Listing 105 Run Step 2 simulation

$ pylith step02_gravity_refstate.cfg

# The output should look something like the following.
 >> /software/unix/py39-venv/pylith-debug/lib/python3.9/site-packages/pylith/meshio/MeshIOObj.py:44:read
 -- meshiopetsc(info)
 -- Reading finite-element mesh
 >> /src/cig/pylith/libsrc/pylith/meshio/MeshIO.cc:94:void pylith::meshio::MeshIO::read(pylith::topology::Mesh*)
 -- meshiopetsc(info)
 -- Component 'reader': Domain bounding box:
    (-100000, 100000)
    (-100000, 0)

# -- many lines omitted --

 >> /software/unix/py39-venv/pylith-debug/lib/python3.9/site-packages/pylith/problems/TimeDependent.py:139:run
 -- timedependent(info)
 -- Solving problem.
0 TS dt 0.01 time 0.
    0 SNES Function norm 4.578015693966e-15 
  Nonlinear solve converged due to CONVERGED_FNORM_ABS iterations 0
1 TS dt 0.01 time 0.01
 >> /software/unix/py39-venv/pylith-debug/lib/python3.9/site-packages/pylith/problems/Problem.py:201:finalize
 -- timedependent(info)
 -- Finalizing problem.
WARNING! There are options you set that were not used!
WARNING! could be spelling mistake, etc!
There is one unused database option. It is:
Option left: name:-ksp_converged_reason (no value)

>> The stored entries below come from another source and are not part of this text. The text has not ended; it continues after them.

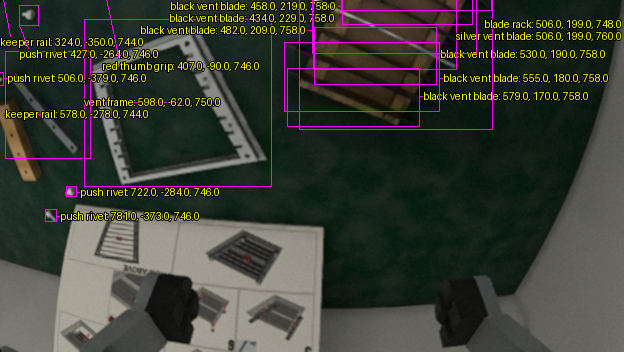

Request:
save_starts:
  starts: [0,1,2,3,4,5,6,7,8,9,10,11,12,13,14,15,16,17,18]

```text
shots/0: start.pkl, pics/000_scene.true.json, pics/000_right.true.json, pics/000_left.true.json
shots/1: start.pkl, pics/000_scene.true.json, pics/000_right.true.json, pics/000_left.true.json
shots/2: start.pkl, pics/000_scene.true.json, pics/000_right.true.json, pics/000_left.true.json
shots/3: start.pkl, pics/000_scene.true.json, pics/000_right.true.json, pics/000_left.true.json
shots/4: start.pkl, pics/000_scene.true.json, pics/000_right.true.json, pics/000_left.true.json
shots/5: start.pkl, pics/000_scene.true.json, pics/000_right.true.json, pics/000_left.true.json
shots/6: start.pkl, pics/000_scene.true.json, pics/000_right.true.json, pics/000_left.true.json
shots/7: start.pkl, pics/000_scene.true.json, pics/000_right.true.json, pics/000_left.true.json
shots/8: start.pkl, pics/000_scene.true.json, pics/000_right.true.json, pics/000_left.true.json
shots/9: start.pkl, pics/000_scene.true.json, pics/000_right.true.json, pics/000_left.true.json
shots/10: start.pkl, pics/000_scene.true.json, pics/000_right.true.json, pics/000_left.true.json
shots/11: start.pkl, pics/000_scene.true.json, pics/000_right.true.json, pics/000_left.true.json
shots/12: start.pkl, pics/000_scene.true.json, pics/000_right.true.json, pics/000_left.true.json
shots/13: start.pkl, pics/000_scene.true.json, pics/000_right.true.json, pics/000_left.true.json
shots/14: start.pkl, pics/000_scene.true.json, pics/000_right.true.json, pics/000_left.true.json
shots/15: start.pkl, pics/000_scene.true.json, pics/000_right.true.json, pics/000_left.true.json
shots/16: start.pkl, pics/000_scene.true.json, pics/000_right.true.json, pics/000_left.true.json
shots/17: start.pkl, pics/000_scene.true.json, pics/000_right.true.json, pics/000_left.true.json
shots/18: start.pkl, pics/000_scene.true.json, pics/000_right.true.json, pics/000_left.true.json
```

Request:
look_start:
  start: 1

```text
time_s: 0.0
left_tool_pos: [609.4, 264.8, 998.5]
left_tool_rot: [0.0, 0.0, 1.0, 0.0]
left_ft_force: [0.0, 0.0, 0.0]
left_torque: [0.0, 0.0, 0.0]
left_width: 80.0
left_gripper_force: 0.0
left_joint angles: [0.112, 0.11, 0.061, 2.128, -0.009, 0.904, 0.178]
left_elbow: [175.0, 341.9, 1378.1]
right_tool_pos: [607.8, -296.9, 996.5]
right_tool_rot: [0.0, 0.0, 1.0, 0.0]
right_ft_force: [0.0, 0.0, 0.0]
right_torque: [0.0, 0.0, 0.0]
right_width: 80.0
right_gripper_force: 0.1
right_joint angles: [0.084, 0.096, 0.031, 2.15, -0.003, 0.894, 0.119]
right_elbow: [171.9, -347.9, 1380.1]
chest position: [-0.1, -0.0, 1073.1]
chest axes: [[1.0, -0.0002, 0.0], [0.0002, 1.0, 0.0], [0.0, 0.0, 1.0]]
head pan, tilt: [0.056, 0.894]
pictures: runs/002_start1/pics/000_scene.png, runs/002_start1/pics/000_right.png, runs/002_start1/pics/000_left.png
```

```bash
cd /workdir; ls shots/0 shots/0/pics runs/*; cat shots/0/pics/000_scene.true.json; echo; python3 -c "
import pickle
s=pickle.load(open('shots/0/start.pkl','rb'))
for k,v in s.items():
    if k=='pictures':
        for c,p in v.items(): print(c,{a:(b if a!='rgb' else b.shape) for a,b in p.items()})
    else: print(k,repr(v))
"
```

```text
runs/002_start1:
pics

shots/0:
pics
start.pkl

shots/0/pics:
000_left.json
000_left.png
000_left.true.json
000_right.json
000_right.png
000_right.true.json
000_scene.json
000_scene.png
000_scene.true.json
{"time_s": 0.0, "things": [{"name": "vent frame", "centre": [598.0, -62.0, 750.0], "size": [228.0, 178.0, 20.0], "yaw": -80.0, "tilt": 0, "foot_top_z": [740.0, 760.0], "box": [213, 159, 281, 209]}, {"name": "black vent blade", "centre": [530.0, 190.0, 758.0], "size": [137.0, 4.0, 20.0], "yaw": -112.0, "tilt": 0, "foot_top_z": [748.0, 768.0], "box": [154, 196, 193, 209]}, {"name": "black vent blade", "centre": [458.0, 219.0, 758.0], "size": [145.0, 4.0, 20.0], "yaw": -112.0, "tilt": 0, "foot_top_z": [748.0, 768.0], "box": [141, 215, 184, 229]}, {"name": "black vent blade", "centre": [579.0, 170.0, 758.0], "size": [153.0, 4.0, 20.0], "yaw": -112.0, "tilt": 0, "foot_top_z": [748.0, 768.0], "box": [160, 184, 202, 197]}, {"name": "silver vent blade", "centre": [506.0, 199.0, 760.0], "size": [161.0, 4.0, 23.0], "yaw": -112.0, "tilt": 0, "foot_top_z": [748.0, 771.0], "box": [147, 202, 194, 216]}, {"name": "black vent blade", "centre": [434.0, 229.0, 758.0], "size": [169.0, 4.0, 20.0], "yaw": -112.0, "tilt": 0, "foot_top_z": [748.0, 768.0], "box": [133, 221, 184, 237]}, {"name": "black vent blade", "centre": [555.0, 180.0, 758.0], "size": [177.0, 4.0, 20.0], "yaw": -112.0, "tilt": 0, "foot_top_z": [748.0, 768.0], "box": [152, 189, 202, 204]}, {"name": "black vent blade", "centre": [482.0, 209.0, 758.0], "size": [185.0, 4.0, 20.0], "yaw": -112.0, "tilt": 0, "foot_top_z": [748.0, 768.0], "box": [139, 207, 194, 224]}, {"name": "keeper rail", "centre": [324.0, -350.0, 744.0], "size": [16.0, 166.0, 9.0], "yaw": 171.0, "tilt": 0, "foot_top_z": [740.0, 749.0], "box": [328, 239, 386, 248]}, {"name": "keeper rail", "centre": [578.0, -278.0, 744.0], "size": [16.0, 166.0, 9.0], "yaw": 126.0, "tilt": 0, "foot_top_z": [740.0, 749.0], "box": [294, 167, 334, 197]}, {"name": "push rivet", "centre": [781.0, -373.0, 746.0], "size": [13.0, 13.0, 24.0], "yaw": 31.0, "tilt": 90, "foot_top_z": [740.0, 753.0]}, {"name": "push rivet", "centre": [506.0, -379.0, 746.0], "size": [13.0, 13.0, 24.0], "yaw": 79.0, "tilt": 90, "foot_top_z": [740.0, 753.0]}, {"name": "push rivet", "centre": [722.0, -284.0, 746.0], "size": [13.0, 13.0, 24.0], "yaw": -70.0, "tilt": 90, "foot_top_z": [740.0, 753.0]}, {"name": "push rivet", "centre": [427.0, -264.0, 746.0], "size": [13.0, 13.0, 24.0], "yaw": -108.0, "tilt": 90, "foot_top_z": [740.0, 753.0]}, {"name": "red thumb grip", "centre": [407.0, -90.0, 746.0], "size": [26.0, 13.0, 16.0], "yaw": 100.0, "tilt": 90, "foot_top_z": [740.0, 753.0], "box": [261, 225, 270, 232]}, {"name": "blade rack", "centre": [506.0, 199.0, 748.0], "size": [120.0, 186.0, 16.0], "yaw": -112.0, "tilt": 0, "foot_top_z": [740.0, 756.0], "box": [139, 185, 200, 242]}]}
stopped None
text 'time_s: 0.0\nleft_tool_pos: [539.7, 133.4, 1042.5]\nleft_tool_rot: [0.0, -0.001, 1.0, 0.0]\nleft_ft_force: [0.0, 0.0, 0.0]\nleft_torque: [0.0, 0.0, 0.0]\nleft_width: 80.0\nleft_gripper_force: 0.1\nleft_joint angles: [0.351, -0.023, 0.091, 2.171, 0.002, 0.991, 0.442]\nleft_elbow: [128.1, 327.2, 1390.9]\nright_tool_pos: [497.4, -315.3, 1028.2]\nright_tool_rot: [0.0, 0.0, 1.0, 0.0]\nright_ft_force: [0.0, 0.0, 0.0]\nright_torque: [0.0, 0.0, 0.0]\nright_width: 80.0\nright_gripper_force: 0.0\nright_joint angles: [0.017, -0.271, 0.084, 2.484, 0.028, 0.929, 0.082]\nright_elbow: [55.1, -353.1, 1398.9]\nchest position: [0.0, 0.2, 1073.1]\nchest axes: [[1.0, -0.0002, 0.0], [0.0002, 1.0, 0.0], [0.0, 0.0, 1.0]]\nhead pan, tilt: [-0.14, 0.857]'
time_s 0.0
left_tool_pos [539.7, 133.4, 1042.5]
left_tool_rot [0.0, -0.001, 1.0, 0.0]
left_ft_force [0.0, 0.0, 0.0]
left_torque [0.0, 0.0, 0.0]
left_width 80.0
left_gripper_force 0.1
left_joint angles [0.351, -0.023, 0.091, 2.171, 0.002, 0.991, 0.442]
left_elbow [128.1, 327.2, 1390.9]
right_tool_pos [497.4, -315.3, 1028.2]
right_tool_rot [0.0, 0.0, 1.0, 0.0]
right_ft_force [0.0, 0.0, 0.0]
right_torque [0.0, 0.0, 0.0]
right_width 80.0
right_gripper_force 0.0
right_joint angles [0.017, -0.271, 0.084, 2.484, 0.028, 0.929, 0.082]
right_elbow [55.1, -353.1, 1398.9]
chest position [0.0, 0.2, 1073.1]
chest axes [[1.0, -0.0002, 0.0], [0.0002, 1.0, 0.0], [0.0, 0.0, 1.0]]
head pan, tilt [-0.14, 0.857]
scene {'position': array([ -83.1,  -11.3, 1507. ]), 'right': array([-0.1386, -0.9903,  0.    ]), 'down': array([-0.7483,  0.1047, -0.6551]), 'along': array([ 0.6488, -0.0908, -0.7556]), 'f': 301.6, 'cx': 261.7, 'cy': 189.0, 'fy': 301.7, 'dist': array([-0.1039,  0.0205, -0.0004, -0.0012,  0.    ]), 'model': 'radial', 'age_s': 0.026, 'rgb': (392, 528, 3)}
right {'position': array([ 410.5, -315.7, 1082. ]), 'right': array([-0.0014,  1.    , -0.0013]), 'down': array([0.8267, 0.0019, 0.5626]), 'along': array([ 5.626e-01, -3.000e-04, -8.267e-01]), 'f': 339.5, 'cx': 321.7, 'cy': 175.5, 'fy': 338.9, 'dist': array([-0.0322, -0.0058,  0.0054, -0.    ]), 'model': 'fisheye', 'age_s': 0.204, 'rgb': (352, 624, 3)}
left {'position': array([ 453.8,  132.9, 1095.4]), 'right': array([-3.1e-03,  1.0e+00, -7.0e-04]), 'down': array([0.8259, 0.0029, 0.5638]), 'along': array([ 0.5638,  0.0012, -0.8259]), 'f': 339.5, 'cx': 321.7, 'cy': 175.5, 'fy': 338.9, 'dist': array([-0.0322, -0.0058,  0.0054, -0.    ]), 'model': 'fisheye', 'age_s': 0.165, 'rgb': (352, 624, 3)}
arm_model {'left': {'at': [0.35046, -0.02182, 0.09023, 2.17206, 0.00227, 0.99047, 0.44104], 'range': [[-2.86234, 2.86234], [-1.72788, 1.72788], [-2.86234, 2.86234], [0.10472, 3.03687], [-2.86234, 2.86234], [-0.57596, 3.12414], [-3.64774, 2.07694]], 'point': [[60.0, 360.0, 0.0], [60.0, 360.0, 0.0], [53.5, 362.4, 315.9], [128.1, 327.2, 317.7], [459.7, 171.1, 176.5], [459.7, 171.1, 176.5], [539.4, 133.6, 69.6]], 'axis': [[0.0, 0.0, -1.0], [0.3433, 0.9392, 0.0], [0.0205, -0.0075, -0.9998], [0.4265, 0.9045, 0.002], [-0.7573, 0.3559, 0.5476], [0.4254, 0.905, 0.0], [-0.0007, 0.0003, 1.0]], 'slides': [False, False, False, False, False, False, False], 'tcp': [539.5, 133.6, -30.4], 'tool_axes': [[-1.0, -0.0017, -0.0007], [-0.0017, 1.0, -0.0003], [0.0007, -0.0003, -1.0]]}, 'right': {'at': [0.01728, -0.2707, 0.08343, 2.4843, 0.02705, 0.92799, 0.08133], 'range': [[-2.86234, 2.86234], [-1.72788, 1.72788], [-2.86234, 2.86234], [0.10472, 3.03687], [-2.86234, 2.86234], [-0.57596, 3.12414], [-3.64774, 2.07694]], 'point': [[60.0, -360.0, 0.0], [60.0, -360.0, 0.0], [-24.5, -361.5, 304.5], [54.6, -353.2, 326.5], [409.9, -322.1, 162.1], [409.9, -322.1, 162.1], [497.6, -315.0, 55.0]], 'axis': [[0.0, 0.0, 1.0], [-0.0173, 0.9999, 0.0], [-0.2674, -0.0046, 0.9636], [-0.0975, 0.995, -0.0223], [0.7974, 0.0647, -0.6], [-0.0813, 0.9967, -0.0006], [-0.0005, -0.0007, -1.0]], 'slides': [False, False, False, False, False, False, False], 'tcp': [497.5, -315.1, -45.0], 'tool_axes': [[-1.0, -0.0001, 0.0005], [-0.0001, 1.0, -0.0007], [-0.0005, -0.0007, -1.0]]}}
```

By design we set the reference stress state so that it matches the loading from gravitational body forces in our domain with uniform material properties. As a result, the first nonlinear solver residual evaluation meets the convergence criteria. The linear solver is not used; this is why PETSc reports an unused option at the end of the simulation.

Visualizing the results

The output directory contains the simulation output. Each “observer” writes its own set of files, so the solution over the domain is in one set of files, the boundary condition information is in another set of files, and the material information is in yet another set of files. The HDF5 (.h5) files contain the mesh geometry and topology information along with the solution fields. The Xdmf (.xmf) files contain metadata that allow visualization tools like ParaView to know where to find the information in the HDF5 files. To visualize the data using ParaView or Visit, load the Xdmf files.

In Fig. 75 we use ParaView to visualize the displacement field using the viz/plot_dispwarp.py Python script. First, we start ParaView from the examples/reverse-2d directory. Before running the viz/plot_dispwarp.py Python script as described in ParaView Python Scripts, we set the simulation name in the ParaView Python Shell.

Listing 106 Set the simulation in the ParaView Python Shell.

>>> SIM = "step02_gravity_refstate"

Fig. 75 Solution for Step 2. The colors of the shaded surface indicate the magnitude of the displacement, which is zero. The undeformed configuration is show by the gray wireframe.